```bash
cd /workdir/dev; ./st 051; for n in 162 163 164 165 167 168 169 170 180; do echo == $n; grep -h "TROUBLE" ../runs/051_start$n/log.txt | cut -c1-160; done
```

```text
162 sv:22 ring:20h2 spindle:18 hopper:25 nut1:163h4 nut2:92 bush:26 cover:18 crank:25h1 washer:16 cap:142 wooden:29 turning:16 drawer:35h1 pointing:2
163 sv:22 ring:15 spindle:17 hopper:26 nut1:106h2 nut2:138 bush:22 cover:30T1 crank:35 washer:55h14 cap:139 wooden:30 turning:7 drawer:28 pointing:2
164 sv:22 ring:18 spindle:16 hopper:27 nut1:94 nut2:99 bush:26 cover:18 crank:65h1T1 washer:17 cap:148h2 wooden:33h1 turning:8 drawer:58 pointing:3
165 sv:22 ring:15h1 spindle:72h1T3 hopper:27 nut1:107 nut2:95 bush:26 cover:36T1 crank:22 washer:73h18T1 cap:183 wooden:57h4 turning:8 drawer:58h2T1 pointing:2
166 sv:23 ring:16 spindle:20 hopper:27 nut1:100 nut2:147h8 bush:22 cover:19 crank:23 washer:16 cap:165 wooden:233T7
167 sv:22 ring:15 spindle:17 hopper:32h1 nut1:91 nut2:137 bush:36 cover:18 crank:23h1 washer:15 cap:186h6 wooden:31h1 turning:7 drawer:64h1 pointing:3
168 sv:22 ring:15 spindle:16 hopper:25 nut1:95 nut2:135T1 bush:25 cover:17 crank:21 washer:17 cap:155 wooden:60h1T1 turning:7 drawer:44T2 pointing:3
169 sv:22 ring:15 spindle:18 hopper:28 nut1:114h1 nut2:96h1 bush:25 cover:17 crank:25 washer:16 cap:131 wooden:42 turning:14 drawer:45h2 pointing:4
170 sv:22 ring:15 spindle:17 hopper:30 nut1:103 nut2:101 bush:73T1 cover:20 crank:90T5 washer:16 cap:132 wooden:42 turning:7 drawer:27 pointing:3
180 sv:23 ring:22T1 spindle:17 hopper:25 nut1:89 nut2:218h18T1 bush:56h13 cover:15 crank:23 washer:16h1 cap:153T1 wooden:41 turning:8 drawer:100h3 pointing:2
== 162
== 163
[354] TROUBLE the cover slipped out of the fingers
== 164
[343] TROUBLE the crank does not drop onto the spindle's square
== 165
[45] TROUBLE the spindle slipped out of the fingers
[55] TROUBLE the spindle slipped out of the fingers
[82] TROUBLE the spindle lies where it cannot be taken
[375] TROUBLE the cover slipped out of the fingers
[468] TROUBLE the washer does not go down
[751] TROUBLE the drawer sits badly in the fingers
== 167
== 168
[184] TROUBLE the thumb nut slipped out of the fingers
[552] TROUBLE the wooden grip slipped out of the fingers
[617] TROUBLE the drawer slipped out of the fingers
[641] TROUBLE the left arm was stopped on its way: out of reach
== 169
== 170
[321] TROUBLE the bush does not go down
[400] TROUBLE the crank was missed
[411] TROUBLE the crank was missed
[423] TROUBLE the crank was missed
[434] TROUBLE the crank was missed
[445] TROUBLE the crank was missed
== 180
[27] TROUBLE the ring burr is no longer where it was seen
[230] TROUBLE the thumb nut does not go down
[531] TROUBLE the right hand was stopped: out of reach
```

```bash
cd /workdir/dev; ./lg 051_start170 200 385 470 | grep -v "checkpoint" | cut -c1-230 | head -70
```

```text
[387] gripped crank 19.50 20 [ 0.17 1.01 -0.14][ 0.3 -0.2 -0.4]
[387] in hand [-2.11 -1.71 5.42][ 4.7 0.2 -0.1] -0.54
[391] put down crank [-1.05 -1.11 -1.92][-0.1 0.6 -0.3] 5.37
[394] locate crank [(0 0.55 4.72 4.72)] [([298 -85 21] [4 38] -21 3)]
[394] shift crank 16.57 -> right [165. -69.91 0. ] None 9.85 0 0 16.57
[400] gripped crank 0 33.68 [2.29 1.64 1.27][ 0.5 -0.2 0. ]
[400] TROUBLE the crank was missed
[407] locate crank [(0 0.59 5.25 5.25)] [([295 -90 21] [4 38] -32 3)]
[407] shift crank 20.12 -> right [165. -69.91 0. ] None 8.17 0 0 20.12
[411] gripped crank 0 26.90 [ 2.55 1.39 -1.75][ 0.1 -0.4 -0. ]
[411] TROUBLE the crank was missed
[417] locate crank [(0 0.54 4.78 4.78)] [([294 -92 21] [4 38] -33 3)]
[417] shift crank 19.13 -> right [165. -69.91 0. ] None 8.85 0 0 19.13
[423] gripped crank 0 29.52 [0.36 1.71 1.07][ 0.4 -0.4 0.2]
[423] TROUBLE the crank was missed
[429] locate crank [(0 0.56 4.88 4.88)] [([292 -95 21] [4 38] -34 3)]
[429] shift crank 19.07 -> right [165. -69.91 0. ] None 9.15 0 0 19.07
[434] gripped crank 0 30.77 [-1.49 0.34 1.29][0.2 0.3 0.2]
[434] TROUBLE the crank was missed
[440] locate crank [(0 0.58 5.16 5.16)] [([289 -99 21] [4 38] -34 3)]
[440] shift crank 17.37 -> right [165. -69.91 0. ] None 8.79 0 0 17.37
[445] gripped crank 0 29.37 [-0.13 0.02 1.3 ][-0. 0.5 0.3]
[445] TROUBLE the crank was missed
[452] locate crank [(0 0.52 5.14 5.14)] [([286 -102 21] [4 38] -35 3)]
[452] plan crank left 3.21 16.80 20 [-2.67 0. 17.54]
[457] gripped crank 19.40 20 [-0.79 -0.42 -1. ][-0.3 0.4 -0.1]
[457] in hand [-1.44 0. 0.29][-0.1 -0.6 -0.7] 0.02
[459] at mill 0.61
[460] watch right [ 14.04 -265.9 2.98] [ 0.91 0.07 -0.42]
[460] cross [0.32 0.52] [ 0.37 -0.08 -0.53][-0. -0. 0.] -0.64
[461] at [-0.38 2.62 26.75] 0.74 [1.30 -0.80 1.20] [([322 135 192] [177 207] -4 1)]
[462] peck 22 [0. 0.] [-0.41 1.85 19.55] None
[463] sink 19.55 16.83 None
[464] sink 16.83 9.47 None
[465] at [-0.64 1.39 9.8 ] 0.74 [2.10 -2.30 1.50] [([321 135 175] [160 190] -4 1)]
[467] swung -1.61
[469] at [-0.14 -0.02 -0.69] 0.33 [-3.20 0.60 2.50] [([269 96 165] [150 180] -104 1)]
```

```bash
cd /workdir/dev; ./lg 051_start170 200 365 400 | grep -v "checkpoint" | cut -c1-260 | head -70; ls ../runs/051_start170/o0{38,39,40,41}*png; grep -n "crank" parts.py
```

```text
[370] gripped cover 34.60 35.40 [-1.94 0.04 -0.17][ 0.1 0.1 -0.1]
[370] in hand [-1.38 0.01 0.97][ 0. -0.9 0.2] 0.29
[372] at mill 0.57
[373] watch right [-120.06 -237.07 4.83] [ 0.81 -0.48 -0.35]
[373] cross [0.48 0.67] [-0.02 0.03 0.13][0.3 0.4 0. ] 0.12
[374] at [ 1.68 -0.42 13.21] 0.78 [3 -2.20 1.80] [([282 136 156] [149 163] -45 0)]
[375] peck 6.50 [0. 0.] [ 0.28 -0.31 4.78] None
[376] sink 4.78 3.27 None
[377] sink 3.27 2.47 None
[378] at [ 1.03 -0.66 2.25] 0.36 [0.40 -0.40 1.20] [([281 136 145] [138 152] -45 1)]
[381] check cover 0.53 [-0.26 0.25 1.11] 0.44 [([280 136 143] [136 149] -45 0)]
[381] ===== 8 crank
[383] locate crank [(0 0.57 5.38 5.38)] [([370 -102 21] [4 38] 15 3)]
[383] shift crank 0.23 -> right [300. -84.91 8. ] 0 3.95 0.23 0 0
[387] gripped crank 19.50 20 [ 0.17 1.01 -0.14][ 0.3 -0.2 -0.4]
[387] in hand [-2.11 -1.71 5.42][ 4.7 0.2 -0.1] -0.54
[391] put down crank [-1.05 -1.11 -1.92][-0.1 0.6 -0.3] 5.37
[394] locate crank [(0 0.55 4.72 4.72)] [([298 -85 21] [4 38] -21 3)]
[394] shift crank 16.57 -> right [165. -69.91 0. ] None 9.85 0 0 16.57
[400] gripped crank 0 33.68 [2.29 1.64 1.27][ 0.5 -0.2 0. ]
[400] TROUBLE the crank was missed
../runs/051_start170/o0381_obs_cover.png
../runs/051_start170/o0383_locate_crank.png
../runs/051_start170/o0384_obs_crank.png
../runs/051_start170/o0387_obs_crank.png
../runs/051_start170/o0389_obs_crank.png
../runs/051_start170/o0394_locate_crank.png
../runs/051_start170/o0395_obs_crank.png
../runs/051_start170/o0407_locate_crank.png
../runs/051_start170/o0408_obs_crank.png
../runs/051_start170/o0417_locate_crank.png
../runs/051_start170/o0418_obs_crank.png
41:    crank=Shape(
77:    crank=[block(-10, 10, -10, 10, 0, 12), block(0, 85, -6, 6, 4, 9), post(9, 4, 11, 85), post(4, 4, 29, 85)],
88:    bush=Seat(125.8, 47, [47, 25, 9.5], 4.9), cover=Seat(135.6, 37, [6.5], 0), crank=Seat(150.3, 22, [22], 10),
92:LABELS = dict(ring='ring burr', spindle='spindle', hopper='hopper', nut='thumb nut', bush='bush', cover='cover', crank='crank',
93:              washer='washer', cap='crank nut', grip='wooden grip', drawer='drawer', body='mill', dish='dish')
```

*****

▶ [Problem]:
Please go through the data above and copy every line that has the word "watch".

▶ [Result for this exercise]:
[460] watch right [ 14.04 -265.9 2.98] [ 0.91 0.07 -0.42]
[373] watch right [-120.06 -237.07 4.83] [ 0.81 -0.48 -0.35]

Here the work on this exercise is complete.